More Prosecutorial Misconduct
Today’s news provided us with two more cases of prosecutorial misconduct. In Kansas, an investigation into drug trafficking at the Leavenworth Detention Center resulted in prosecutors obtaining videos and recordings of meetings and conversations between prisoners and their attorneys. The prison is a privately run institution and was apparently illegally recording meetings that prisoners had with their attorneys. The recording were then turned over to prosecutors as a result of a search warrant served on the prison that was investigating drug trafficking within the prison. Seven people including a prison guard were indicted based on that investigation.

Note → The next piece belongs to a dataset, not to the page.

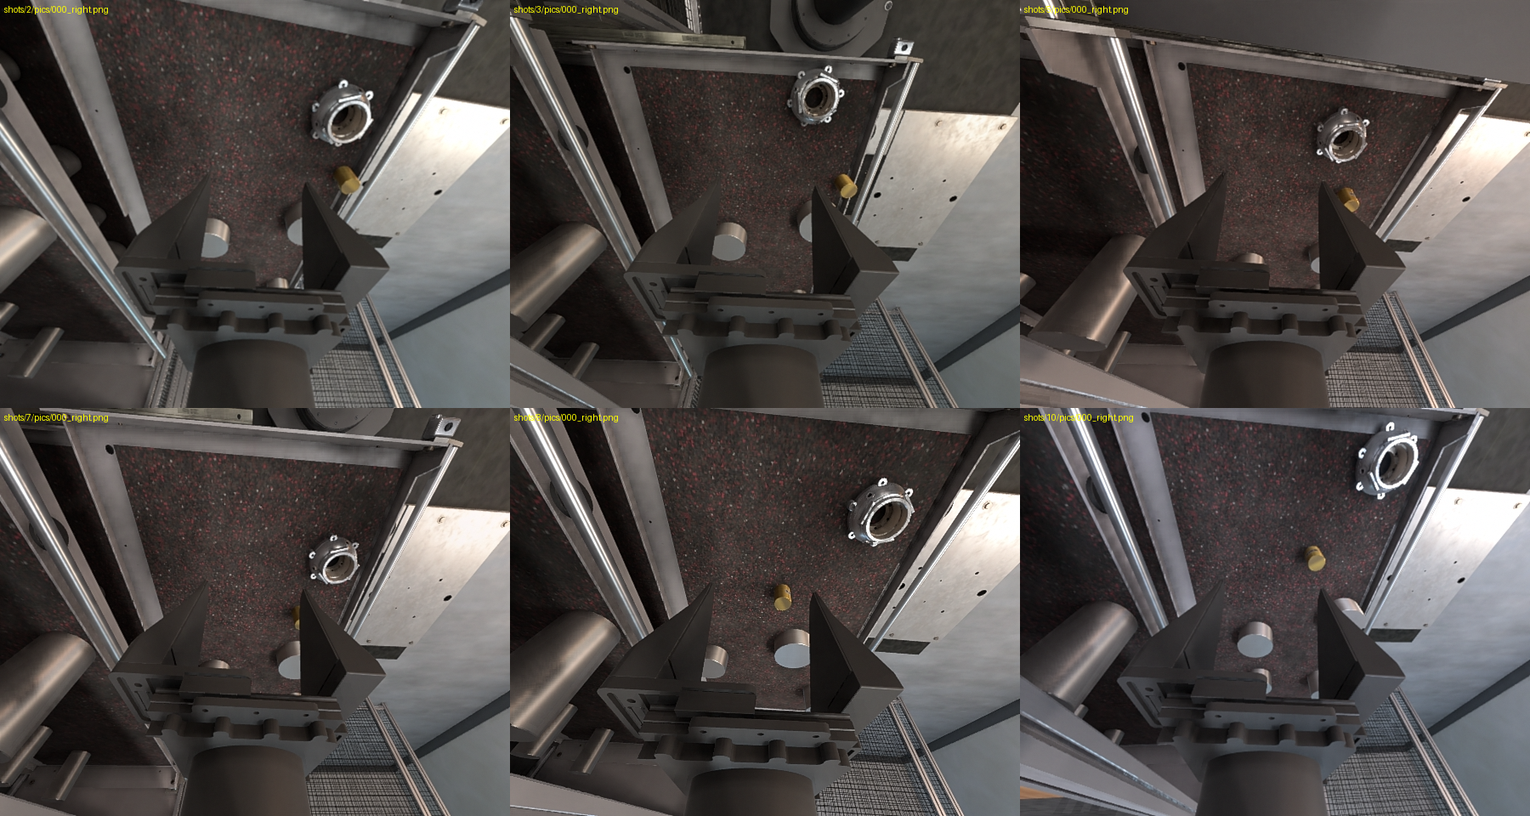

Included in the material prosecutors received from that search warrant were videotapes of meeting rooms where attorneys would meet with their clients. Prosecutors say there was no audio associated with those tapes although defense attorneys claim otherwise. In any case, even juts a video of such meetings is a violation of attorney-client privilege. Subsequently, it was also revealed that audio recordings of phone calls between prisoners and their attorneys were also turned over to prosecutors. US District Judge Robinson granted a motion by defense lawyers to issue a cease-and-desist order covering the recording of protected attorney-client meetings and phone calls. She made it clear that similar violations at other prisons run by the same private company may be occurring. She then announced that she would appoint a special master to investigate how prosecutors received the prohibited material. Incredibly, one of the Assistant US Attorneys said she did not believe all the meetings between attorneys and their clients in the meeting rooms videotaped were privileged. The US Attorney’s office also objected to the appointment of a special master. If that wasn’t bad enough, the judge accused an Assistant US Attorney of trying to enter her office where the prohibited material is kept while she was away. The attorney was interrupted by the judge’s clerk and claims she was trying to slip some papers under the judges door. And now the judge is wondering if prosecutors knew of these recordings before the search warrant occurred. Please read the whole sordid story – it is incredible.
The other case is your more usual, run-of-the-mill misconduct where prosecutors “forget” to turn over some evidence that might indicate the accused is innocent. The case involves the former Clarkson University soccer coach, Nick Hillary, who is charged with murdering the 12-year old son of his girlfriend. The original indictment by the Grand Jury was thrown out due to prosecutorial misconduct, including forcing the accused’s 17 year old daughter to reveal the details of a privileged attorney-client discussion she had with her lawyer as well as bullying that same 17 year old with a variation of the same question thirteen times in order to show that she could not provide an alibi for the defendant. That was only part of the misconduct with the prosecutor’s handling of the Grand Jury. That indictment was thrown out and in 2014 a newly impaneled Grand Jury finally did indict the defendant, despite no evidence of any kind linking him to the crime scene – no witnesses or evidence placing him at the crime scene, no hair, fingerprint, fiber, or tissue evidence whatsoever.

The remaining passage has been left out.